A piece from the New York Times a year ago posed the question, “Are Your Friends Making You Fat?” The article looked at research done in Framingham, Mass., where the National Heart Institute has been tracking residents and their descendents in trying to better understand the causes of heart disease.
By logging medical information over time as well as social and family networks, the study provided evidence to social scientists that appeared to prove what until recently was accepted as common wisdom but not scientific fact: health and happiness are contagious, as are poor habits and pessimism.
The Framingham participants, the data suggested, influenced one another’s health just by socializing. And the same was true of bad behaviors — clusters of friends appeared to “infect” each other with obesity, unhappiness and smoking.
The study seems to indicate that the people you surround yourself with shape what you think is “normal,” and that this effect is strengthened by how tight of a bond you share with them. Still, the study also indicates that influences can also skip over a person and affect others three degrees away — so even if your friend’s lifestyle doesn’t slide to match your weight gain, his perception of “acceptable” health has nonetheless shifted, and his brother may sense it is therefore now OK for him to inhale a bag of Cheetos for breakfast.
As someone who picked up smoking, poor eating habits, and about 15 pounds during university after “temporarily” leaving martial arts practice, I can see the wisdom gained from Framingham. When I look back at how my social network shifted from happy gym rats to contentious couch potatoes after high school, I can see a direct correlation with the overall decline in my physical and mental health during my 20s.
I’ve sought out advice from personal trainers and counsellors for these problems, but neither offered solutions that stuck. Though each offered solid exercise/diet and personal reflection tips, what neither group ever suggested was taking a good look at the people I was associating with. It wasn’t until reconnecting with a martial arts community like Kombat’s that I began to change. I still have a long way to go, but the journey doesn’t feel daunting anymore. If anything, it’s become downright enjoyable.
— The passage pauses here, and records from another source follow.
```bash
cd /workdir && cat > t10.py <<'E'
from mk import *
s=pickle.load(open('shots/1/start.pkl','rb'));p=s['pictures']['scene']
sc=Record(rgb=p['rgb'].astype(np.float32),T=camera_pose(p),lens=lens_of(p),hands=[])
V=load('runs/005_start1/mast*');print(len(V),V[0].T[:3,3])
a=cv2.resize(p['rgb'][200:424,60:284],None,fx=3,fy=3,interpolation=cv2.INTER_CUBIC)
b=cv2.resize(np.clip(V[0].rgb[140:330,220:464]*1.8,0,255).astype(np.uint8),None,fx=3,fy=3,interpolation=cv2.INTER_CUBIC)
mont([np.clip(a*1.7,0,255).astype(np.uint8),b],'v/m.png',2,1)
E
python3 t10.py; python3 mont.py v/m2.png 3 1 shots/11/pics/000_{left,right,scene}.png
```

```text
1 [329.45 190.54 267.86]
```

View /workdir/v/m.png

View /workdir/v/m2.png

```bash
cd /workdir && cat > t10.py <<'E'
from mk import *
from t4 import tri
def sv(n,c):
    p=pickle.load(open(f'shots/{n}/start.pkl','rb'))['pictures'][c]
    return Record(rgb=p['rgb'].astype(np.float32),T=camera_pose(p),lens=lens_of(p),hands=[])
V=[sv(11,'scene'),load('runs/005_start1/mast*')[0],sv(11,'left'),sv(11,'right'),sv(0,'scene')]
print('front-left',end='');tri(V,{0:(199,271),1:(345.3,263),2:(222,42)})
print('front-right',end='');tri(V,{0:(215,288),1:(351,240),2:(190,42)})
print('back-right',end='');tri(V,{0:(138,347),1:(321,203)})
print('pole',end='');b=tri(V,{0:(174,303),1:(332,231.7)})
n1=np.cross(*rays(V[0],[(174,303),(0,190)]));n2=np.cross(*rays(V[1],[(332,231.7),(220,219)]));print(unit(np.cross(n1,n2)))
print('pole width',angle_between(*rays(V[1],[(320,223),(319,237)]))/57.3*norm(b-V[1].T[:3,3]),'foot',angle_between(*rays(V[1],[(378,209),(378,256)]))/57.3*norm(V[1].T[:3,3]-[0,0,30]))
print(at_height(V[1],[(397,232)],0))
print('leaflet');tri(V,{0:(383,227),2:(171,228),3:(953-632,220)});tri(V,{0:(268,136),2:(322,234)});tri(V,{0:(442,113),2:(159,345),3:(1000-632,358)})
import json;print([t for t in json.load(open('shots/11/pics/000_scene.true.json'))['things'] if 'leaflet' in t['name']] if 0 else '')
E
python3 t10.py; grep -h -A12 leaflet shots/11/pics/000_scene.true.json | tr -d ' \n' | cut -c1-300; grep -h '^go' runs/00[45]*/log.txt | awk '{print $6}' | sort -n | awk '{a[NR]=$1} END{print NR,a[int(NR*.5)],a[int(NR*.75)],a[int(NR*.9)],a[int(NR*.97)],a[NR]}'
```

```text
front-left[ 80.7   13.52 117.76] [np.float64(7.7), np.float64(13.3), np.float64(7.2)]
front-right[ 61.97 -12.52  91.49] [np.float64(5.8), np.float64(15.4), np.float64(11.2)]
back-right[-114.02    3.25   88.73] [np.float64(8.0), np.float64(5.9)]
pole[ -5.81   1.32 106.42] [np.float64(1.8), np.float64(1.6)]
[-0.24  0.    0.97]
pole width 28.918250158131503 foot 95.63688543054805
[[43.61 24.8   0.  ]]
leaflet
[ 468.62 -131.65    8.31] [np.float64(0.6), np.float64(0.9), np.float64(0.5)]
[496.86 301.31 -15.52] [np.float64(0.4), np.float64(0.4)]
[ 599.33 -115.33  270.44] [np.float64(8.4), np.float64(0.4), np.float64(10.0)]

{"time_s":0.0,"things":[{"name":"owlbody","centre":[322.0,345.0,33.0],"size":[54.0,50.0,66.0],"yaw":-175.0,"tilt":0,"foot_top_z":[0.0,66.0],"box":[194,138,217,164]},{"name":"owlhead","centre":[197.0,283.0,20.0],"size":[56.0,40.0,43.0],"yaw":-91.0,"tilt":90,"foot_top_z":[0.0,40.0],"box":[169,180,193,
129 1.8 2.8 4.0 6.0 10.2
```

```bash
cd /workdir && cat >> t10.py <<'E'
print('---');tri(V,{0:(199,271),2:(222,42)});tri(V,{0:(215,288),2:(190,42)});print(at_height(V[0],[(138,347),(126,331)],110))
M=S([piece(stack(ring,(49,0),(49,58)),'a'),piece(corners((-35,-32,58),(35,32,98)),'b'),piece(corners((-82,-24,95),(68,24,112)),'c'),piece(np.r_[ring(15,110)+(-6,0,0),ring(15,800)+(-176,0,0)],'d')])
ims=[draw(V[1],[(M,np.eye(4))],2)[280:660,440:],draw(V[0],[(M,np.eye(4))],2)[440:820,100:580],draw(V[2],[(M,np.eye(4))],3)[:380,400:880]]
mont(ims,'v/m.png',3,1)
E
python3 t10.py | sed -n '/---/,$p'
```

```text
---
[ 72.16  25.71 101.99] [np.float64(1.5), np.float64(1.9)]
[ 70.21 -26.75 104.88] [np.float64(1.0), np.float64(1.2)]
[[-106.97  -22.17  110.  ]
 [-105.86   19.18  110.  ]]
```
Pursuing a course of self-help sometimes blinds us into thinking too much about ourselves as individuals. We think of ourselves as being on a personal journey, of personal change, for personal reasons. But as Framingham illustrates, that couldn’t be further from the truth; not only are others affecting us and our goals, we’re doing the same to them, whether any of us mean to or not.
The Times’ article has an unfortunately accusatory title. Yes, it might be that your friends are making YOU fat, but that’s a two-way street. Thankfully, the piece ends on this note from researchers Nicholas Christakis and James Fowler:
“Even as we are being influenced by others, we can influence others,” Christakis told me when we first met. “And therefore the importance of taking actions that are beneficial to others is heightened. . .
. . . For most of us, within three degrees we are connected to more than 1,000 people — all of whom we can theoretically help make healthier, fitter and happier just by our contagious example. “If someone tells you that you can influence 1,000 people,” Fowler said, “it changes your way of seeing the world.”
Who do you influence and in what way?